Útil, necessário, indispensável

ROBERTO FARIAS – MEMÓRIAS DE UM CINEASTA

Talvez pelo “s” acrescentado por engano ao seu sobrenome numa família Faria, Roberto Farias (1932-2018) ficou sendo o mais coletivista, o mais enfronhado na comunidade cinematográfica entre todos os Faria. Diplomático até a medula, foi ele (junto ao irmão Riva) a locomotiva de uma das produtoras mais ativas (e lucrativas) no cinema brasileiro dos anos 1960 e 1970, além de comandar a Embrafilme no seu período mais bem sucedido.

Como realizador, foi um dos responsáveis pela transição para o Cinema Novo com Assalto ao Trem Pagador, fez sucesso estrondoso com a trilogia Roberto Carlos e foi o primeiro a fustigar diretamente a ditadura com Pra Frente Brasil.
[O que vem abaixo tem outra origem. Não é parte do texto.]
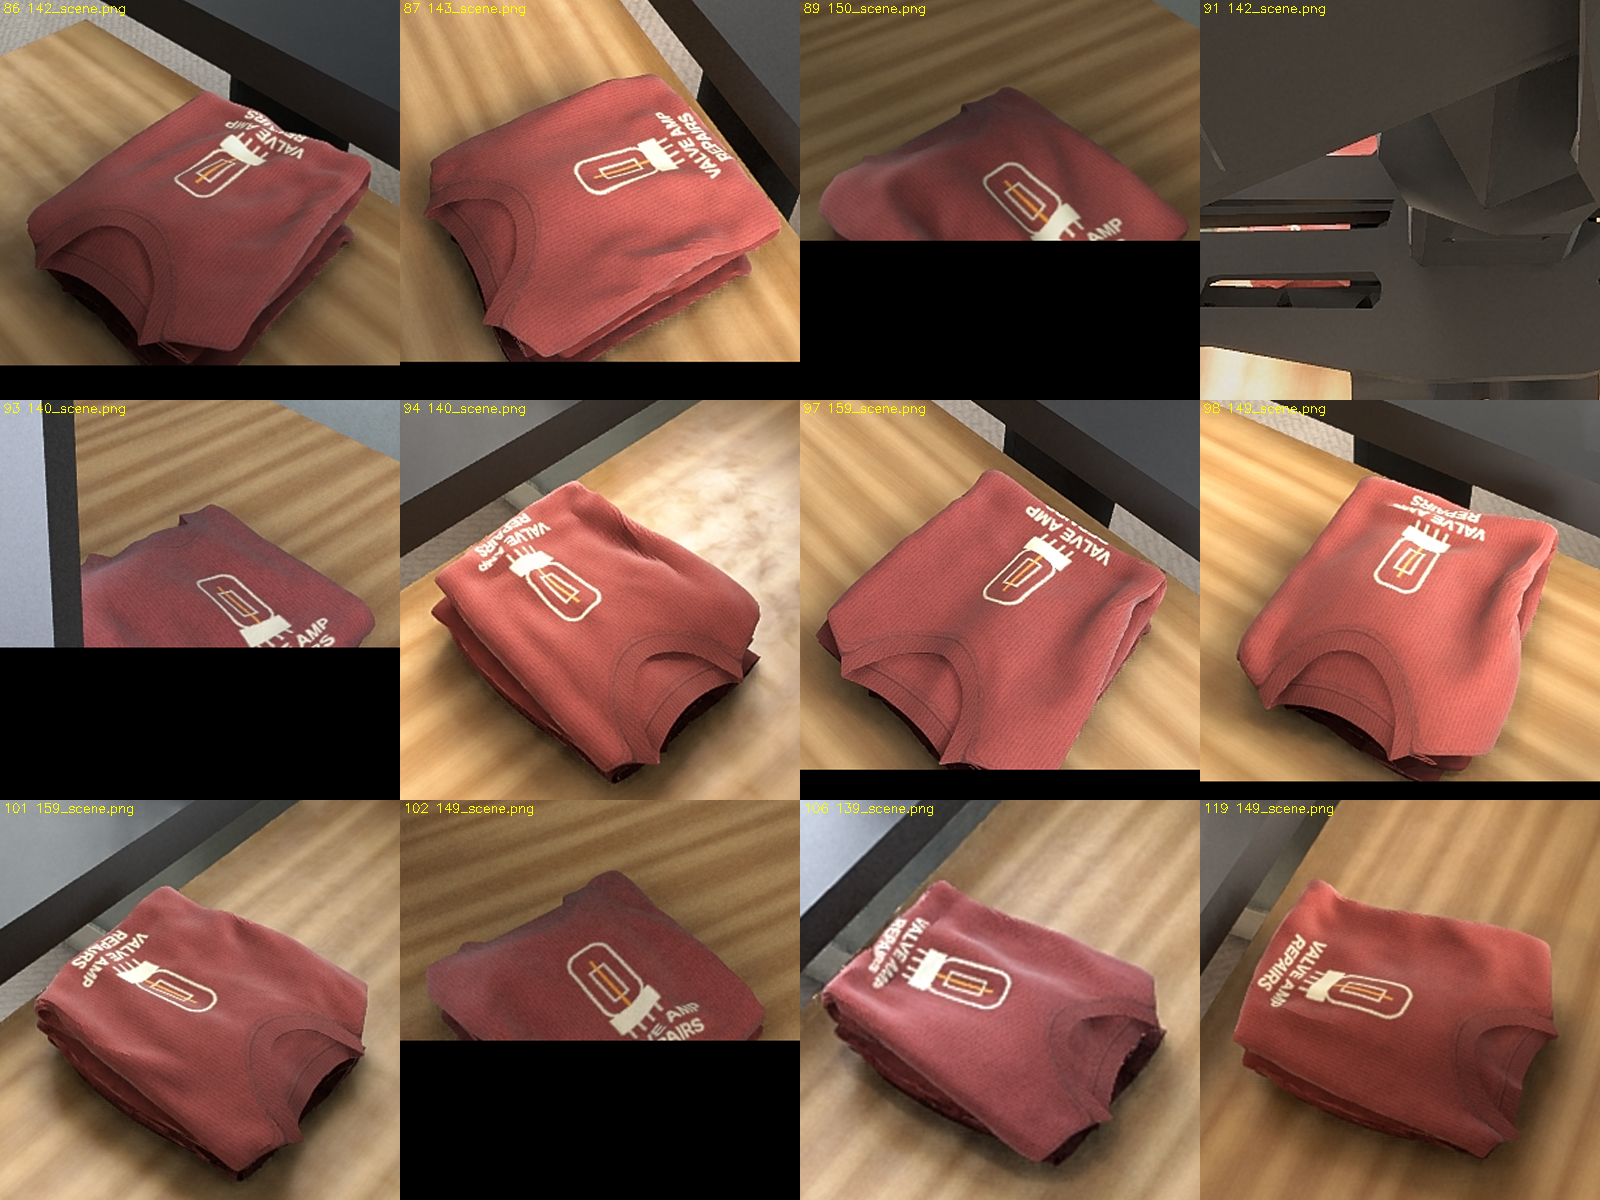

Uma carreira invejável para qualquer cinematografia nacional.

Essa trajetória foi compilada com cuidado e carinho por sua filha Marise Farias em Roberto Farias – Memórias de um Cineasta. Memórias que estão num livro inédito e que Marise, ao tomar conhecimento, descobriu um veio de intimidade do pai, que sempre fora reservado quanto a suas emoções. O texto, lido no filme por seu irmão Reginaldo Faria, tem sabor e qualidade literária dignos da expectativa que desperta quanto a sua publicação.

Marise, por sua vez, soube equilibrar sua enunciação pessoal com o resto do material, sem deixar que o documentário se tornasse um mero exercício de admiração filial. É o próprio Roberto quem se autodesenha em fragmentos de entrevistas, auxiliado por falas sucintas do irmão Riva Faria, da viúva Ruth Albuquerque e de Cacá Diegues, Zelito Viana, Luiz Carlos Barreto e Marluce Dias.

A abordagem é classicamente cronológica: a infância em Nova Friburgo, a cinefilia infantil, o amor pelas chanchadas, o chamado de Watson Macedo que resultou em Rico Ri à Toa (e mais No Mundo da Lua e Um Candango na Belacap, que não são citados), a participação de Cidade Ameaçada em Cannes, o fracasso de público de Selva Trágica, quando Roberto tentou sair da zona de conforto do drama urbano. No auge da ditadura, os filmes possíveis: Roberto Carlos, Fittipaldi, Toda Donzela tem um Pai que é uma Fera. Os 16 anos de televisão que se seguiram a 1992 ganham apenas menções genéricas sobre o conceito de audiovisual caro a Roberto: direto, objetivo, que não chateie o público e ajude o Brasil a conquistar seu mercado.

Roberto Farias – Memórias de um Cineasta está longe de chatear o público. Marise e seu parceiro na montagem Paulo Henrique Fontenelle criaram uma estrutura ágil, pontuada por vinhetas poéticas – como a belíssima projeção dos filmes-faróis de Roberto num lençol estendido na serra – e muitos flashes de making of dos filmes.

Esperei em vão por mais informações a respeito da paixão de Roberto pela astronomia. Mas isso talvez seja querer ver longe demais para o que o filme se propunha. O importante é que foi bem contada a história de um cineasta que soube se fazer, sucessivamente, útil, necessário e indispensável em certa fase do nosso cinema.

>> Roberto Farias – Memórias de um Cineasta está nos cinemas.